The main driver for steel's surge is the Chinese government's intention to keep closing excess capacity in polluting heavy industries, such as steel, iron ore and coal.
China wants major state-owned businesses to cut 6 million tonnes of steel production and 24.7 million tonnes of coal capacity this year, official media reported on Jan. 12.
This is a slight change of emphasis on the steel front from last year when the government wanted capacity cuts as opposed to output cuts.
Full-year figures are not yet available, but China's steel output rose 1.1 percent to 738.94 million tonnes in the first 11 months of the year compared to the same period a year earlier.
The rate of growth has also been accelerating recently, with November's production jumping 5 percent year-on-year, the fastest monthly pace in two years.
What was achieved in 2016 was about 45 million tonnes in steel capacity cuts, even as output was rising.

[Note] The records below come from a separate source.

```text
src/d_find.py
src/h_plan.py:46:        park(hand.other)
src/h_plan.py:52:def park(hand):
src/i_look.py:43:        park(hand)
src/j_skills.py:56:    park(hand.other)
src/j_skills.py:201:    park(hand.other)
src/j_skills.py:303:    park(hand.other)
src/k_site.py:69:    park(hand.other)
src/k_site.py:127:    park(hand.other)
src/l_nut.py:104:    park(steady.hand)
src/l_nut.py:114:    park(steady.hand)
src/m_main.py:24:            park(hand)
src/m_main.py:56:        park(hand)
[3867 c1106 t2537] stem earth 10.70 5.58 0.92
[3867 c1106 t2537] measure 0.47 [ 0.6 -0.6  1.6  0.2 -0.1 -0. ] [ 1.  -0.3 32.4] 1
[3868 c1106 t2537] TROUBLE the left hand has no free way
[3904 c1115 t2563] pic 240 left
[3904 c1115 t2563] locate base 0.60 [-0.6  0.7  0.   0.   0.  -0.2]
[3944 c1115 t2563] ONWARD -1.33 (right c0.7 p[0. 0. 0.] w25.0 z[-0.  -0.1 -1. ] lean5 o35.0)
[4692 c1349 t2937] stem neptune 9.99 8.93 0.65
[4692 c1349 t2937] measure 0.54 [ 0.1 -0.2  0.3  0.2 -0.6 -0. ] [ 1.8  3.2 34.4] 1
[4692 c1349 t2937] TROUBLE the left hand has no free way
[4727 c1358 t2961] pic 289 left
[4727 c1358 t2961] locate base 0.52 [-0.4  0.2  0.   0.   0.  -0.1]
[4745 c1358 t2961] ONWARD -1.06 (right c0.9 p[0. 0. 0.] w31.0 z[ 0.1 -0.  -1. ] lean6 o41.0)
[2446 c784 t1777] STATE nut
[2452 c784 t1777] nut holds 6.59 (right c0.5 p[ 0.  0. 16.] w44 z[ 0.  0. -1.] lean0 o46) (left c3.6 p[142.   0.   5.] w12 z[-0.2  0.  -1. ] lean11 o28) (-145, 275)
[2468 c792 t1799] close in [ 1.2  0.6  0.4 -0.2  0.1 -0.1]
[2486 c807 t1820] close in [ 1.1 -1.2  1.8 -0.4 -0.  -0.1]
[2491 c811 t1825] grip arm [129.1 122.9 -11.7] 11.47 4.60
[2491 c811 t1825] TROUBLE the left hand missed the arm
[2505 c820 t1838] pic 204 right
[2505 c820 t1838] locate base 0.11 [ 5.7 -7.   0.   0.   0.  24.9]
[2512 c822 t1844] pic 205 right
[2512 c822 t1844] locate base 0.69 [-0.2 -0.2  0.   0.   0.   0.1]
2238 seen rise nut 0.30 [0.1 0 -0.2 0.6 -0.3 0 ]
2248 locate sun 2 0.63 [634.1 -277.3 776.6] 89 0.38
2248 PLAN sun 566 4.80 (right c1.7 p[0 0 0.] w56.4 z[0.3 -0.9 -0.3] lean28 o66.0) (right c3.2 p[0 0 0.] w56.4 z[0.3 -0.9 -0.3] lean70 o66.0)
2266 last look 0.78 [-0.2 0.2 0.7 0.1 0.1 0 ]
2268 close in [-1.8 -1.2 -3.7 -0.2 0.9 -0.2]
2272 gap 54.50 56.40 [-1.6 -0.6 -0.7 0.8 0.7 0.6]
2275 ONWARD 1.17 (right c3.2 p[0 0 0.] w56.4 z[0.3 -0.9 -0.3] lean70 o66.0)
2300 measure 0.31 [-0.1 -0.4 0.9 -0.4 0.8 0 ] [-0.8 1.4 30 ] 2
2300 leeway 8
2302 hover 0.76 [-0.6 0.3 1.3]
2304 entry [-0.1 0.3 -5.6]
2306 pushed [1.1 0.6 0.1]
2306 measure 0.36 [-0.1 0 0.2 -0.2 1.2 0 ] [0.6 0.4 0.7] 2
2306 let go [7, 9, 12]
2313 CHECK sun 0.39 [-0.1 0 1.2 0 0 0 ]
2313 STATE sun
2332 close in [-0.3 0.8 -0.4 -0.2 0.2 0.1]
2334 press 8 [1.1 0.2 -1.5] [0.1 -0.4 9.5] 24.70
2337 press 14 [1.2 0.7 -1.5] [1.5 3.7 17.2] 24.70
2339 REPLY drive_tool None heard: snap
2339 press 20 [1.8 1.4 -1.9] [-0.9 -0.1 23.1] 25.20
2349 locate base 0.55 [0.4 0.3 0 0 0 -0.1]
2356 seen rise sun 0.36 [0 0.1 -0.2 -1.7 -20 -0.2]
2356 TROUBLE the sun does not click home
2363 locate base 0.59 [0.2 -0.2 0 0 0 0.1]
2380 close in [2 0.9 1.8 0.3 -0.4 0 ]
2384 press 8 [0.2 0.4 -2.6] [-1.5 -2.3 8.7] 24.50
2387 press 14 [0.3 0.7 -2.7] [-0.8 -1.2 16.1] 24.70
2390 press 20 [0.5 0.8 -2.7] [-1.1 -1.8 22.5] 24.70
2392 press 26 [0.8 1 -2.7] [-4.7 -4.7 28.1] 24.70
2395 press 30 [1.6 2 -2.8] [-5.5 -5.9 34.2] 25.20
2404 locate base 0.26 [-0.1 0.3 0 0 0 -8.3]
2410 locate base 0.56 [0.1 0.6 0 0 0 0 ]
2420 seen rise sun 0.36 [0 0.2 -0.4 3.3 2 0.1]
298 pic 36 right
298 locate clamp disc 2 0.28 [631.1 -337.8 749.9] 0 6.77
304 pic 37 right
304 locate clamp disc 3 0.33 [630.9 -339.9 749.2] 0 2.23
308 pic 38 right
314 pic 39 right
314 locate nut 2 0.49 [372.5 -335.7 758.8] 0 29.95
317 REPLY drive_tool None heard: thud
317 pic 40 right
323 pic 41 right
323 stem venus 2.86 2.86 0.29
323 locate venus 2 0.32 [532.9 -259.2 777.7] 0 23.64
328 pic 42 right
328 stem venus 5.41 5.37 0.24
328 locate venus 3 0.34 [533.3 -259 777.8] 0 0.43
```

Given China's steel production capacity is still above 1 billion tonnes per annum, it is clear there is still plenty of scope for further capacity cuts, something the government aims to achieve.
Output of low-grade steel in small, polluting furnaces is to be eliminated by the end of June, a move that could cut as much as 4 percent of China's steel output, according to a Jan. 11 report in state media.
What is currently happening is that steel makers are still making profits and are thus incentivised to continue producing, and the output that is being closed is less profitable, low-technology and polluting.
The question is whether China's economic growth will be strong enough, and in the right sectors, to use up all the steel being produced.
This is especially the case given that exports are unlikely to grow strongly, given that protectionist measures against China's products continue to mount.
China's steel exports dropped by 4.4 percent in 2016 to 95.22 million tonnes, still a significant amount and about 8 percent of the country's total production.